И не столько слова мужа пугали ее, сколько вся эта новая манера его говорить, это страшное бурление в нем каких-то жутких сил, которое она чувствовала. И не одна она: всем казалось, что в нем несется какой-то бешеный поток, из которого он едва успевал выхватывать обрывки мыслей, жуткие слова, этот бередящий душу новый смех.
— Ты, главное, не пугайся, Лида! — торопливо и убедительно говорил он. — Теперь все разъяснилось, и пугаться стало нечего… Собственно, он еще в Окшинске говорил мне об этом, но я как-то тогда не обратил внимания. Думал, так, интеллигентское брюзжание… А тут — большая мысль! Вот только я все сбиваюсь… О чем я говорил? Да, Матрена… Впрочем, Матрена — это частность, пустяки… — оборвал он и снова стал лихорадочно рыться в своей тетрадочке. — Потому, когда и Матрены не было, тоже было занятно. Вы говорите: монархия… Позвольте: а разве не монархии залили мир кровью? Разве не они разрушили эти огромные человеческие муравейники? Разве не они задавили народ нищетой и невежеством? Церковь, скажете? Прекрасно, — а где она, проклятая, была, когда готовились, когда творились все эти ужасы? Наука? Ха-ха-ха… Не за что ухватиться! Пустота, nihil — рыжий прав, рыжий торжествует по всей линии! И опять не это главное… Главное у того окшинского философа вот: если вы внимательно просмотрите жизнь Льва Толстого и вши, которая живет на голове идиота, вас поразит основной закон жизни: ее случайность, неожиданность, нелогичность. Основное свойство ее в том, что никогда — понимаете: никогда! — желания, мысли, поступки человека не дают того, чего от них ожидают. Христос проповедовал братство, любовь, свободу — выросла инквизиция, религиозные войны, Цезарь Борджиа и наши попики… Французы затрещали на весь мир своей революцией — в результате Наполеон, и переправа у Березины, и Ватерлоо, и Святая Елена. Мы с Деникиным пошли в Москву — попали в вонючий сарай. Вы скажете: у красных зато выходит по-ихнему?.. Извините: обещали изобилие — сами дохнут от голода, обещали мир — утопают в крови, всеобщее содружество — получилась зеленая ненависть… И что поделывают они с рыжим?! А рыжих миллионы! Хи-хи-хи… Рыжий — это скала, это бездна, которую не обойти и не объехать… Рыжий их сожрет не сегодня, так завтра… И вот золотое правило, если хочешь в Москву, не ходи в Москву, а иди куда-нибудь в другое место… И все это записано в этой вот тетрадке. Мое собрание сочинений в четырнадцати томах чепуха, а эта тетрадка — откровение. Мы не Прометеи… или пусть даже и Прометеи, ибо промахнулся крепко и Прометей: хотел достать огонь с неба, а попал на скалу орлам на завтрак. Нас с Прометеем кто-то — и даже малоумный: ибо что же умного в этом сарае, где так воняет отхожим местом? — кто-то дергает за ниточки, и мы ведем канкан всемирной истории. Хи-хи-хи… — засмеялся он неприятным смехом. — Хи-хи-хи…
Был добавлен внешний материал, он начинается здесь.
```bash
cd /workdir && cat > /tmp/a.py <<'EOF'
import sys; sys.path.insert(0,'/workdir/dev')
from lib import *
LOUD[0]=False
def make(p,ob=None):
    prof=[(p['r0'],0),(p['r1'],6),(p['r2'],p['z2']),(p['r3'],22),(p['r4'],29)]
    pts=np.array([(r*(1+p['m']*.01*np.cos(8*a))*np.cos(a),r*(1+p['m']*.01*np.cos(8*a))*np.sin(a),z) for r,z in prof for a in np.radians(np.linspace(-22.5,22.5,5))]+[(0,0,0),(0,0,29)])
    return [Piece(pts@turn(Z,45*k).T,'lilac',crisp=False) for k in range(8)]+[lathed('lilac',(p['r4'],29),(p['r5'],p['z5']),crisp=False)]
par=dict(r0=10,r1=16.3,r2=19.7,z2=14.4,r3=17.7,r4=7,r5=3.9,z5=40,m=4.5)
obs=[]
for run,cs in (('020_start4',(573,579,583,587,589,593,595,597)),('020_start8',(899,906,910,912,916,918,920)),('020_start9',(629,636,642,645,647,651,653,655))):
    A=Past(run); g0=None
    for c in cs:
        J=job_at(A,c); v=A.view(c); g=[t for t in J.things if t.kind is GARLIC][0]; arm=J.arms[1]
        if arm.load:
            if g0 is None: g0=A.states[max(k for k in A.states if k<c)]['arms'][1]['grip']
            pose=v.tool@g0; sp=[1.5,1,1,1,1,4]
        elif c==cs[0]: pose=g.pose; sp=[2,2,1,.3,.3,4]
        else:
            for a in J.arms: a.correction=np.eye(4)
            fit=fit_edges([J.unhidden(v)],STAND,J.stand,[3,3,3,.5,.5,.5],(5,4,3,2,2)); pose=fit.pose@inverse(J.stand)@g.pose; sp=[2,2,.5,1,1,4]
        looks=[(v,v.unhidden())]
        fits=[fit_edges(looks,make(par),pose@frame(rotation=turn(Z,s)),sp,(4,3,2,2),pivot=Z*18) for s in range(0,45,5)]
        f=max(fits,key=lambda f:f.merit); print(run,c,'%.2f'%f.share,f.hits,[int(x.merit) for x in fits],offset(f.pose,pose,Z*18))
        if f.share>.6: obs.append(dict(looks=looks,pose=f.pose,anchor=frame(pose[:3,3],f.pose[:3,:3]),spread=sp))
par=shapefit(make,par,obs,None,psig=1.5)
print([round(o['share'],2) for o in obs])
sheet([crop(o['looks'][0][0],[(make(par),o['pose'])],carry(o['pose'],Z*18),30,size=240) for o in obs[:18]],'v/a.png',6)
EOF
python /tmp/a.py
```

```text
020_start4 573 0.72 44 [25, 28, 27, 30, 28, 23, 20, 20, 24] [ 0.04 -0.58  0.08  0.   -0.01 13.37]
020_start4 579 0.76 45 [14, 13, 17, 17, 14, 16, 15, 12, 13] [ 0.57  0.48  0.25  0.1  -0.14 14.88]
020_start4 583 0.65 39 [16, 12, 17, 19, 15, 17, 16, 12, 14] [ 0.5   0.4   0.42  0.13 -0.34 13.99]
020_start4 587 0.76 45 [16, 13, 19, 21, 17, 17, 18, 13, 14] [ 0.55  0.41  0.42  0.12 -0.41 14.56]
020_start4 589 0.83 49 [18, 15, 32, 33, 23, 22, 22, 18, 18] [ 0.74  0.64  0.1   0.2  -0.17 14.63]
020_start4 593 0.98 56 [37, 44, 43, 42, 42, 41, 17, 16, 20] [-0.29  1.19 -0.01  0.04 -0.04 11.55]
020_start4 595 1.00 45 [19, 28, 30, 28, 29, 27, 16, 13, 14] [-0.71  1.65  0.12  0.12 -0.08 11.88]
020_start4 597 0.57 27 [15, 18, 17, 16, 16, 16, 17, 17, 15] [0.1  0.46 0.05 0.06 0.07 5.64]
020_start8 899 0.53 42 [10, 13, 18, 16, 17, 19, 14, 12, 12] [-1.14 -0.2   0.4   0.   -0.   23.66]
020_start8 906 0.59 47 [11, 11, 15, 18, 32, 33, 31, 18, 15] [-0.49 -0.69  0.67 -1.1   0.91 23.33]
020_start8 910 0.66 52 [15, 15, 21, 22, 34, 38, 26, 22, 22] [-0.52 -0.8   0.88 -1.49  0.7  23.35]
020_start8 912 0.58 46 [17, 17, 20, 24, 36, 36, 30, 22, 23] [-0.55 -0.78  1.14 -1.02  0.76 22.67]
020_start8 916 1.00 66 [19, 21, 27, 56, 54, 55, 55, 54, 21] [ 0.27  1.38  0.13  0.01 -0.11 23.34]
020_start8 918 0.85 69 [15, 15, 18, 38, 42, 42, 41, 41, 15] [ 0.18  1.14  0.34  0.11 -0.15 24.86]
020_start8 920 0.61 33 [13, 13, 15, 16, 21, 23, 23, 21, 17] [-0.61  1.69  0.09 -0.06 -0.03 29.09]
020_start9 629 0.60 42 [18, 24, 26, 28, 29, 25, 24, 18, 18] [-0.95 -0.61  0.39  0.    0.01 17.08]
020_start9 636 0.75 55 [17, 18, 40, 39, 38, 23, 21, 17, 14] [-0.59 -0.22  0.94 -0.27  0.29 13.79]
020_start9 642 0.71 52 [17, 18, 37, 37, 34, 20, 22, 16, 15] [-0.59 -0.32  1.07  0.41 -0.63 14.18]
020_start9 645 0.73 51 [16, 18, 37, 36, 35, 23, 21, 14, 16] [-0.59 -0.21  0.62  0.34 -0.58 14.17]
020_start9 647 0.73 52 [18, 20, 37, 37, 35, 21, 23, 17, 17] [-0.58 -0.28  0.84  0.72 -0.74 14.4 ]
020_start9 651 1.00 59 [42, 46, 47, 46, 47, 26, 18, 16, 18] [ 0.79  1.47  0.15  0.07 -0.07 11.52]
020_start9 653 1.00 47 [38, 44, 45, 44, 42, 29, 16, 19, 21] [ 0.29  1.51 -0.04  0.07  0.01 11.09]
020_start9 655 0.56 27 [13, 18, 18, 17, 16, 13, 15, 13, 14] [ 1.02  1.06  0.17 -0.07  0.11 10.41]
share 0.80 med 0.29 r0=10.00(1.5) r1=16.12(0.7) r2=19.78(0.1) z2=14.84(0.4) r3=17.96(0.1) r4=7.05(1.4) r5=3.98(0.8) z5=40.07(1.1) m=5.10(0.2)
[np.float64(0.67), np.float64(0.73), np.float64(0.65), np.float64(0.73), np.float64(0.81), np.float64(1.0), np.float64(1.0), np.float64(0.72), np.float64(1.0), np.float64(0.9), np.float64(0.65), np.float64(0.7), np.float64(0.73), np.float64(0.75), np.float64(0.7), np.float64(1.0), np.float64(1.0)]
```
Лидия Ивановна вдруг забилась в истерике. Раздались крики ужаса. Марфа с округлившимися глазами шептала слова бессильной молитвы. Но люди справились с собой, овладели тем ужасом, который стал было охватывать их. Многие поднялись, обступили старика, уговорили его, успокоили, уложили в углу на кучу какой-то одежи. И он лег, смеясь своим нехорошим смехом: он понял, что они еще не готовы к восприятию великих истин, которые он готовился открыть этим Матренам, и он затаился, молча обдумывая это новое учение. А Матрены были уверены, что он спит! Хи-хи-хи…
Слышнее запел в щелях ветер, заглядывали в сарай через эти щели алмазные звезды, а люди сидели, прижавшись к стенам и друг к другу, и молчали, ибо говорить было уже не о чем. Жизни их пестрыми клубками сматывались и разматывались перед ними во мраке, и все эти клубки сливались в один огромный клубок, который тоже сматывался и разматывался, играя разноцветно, и никто не мог понять, для чего это сматывание и разматывание, эта пестрота красок, это движение. И шли часы, и было очень холодно, и хотелось есть, и все было все равно.